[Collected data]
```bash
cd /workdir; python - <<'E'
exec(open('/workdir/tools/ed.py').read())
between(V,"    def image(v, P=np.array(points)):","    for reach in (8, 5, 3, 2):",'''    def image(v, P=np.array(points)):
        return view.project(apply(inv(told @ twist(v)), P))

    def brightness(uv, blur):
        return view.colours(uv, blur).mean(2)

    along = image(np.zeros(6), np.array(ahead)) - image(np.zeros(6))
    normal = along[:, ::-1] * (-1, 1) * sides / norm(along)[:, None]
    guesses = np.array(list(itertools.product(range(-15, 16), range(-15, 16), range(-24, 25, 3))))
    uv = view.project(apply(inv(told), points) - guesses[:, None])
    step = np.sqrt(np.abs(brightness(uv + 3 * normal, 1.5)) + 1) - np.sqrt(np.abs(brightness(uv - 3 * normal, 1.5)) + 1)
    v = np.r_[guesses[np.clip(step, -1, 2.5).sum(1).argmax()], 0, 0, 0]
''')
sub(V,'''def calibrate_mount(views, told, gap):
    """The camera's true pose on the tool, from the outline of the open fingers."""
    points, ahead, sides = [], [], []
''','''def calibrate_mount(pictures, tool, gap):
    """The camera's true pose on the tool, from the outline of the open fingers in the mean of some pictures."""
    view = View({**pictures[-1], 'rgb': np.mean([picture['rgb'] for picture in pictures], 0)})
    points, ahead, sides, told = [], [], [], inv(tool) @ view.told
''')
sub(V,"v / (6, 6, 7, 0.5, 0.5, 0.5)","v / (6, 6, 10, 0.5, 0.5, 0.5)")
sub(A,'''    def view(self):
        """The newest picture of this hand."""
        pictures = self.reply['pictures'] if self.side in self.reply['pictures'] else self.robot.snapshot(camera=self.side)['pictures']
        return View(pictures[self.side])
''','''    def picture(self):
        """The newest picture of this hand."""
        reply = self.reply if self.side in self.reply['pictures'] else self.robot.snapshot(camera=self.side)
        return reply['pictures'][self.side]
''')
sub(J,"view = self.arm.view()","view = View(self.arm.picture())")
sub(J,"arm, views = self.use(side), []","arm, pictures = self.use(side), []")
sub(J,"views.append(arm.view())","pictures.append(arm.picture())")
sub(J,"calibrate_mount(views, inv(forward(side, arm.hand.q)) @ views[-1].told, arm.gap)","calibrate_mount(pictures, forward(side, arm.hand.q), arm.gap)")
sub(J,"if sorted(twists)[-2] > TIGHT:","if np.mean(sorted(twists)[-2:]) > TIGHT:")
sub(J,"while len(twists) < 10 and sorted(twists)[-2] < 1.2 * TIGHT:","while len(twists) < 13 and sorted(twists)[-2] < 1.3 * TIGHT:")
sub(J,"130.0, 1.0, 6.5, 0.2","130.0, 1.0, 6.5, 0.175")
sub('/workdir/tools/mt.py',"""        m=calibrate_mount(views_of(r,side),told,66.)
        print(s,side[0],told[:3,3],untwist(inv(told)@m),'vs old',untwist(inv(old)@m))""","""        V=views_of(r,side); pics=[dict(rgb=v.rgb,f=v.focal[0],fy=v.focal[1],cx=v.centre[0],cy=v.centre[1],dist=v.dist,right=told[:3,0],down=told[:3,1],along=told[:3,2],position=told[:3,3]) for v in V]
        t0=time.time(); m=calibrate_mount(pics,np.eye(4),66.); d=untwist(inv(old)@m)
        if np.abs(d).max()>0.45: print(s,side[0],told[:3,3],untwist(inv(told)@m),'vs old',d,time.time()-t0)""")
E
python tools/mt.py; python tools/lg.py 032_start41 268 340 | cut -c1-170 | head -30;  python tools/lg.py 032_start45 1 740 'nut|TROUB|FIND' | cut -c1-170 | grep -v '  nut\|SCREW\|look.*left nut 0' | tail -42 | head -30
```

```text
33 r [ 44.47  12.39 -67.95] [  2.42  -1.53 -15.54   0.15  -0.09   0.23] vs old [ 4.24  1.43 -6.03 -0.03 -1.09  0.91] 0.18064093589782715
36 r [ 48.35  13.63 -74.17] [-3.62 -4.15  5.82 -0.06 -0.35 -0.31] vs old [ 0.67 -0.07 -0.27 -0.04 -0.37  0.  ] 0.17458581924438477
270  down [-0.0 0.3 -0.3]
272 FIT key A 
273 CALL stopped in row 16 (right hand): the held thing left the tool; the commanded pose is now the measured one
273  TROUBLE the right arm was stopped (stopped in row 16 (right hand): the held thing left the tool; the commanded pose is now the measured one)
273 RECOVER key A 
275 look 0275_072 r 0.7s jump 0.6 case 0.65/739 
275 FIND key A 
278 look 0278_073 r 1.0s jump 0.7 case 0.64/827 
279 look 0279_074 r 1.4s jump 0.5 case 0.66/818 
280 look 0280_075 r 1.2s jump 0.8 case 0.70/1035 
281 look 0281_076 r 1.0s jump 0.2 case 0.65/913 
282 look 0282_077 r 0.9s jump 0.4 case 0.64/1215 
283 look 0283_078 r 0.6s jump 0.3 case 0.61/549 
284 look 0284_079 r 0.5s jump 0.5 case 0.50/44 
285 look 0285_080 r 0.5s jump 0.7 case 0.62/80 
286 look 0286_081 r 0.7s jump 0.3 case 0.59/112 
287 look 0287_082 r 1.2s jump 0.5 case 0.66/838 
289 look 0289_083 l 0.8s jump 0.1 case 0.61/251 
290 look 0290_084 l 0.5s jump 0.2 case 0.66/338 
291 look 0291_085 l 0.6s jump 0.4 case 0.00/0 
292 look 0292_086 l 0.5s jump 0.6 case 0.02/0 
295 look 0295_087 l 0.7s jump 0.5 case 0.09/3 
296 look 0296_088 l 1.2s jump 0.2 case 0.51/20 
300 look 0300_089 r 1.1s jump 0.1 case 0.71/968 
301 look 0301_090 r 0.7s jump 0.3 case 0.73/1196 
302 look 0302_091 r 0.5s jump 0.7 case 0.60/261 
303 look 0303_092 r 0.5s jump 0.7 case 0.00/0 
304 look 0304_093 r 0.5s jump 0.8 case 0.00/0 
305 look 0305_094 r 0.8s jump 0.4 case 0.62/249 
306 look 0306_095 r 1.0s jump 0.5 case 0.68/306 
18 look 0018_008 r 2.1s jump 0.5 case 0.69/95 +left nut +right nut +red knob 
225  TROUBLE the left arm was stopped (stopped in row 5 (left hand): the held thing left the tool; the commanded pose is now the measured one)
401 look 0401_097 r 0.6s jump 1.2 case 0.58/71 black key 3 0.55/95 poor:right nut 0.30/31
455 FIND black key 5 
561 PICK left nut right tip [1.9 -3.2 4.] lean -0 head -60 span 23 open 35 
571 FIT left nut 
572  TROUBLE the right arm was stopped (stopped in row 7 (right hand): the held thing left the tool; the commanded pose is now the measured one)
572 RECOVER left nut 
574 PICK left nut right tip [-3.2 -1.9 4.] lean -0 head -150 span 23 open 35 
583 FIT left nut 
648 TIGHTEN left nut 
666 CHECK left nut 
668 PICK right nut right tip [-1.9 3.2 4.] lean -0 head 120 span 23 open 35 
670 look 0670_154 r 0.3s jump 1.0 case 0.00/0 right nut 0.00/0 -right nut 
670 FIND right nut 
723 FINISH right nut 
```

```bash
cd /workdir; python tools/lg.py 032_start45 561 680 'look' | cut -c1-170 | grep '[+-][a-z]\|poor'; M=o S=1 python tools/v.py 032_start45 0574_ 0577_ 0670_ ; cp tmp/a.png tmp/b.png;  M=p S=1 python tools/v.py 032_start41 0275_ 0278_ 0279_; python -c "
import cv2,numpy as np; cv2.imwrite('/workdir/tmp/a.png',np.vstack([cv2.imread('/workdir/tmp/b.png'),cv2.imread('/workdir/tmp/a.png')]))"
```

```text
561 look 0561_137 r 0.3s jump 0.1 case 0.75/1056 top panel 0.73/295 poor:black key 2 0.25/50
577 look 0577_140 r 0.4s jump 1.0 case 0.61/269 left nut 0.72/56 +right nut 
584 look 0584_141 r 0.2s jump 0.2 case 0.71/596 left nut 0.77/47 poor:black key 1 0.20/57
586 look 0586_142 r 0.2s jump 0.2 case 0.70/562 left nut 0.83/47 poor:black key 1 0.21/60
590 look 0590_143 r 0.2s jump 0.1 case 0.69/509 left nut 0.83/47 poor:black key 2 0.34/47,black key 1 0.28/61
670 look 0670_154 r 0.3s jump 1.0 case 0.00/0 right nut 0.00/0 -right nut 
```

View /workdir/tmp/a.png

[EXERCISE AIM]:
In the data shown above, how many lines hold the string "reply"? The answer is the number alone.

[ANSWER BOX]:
3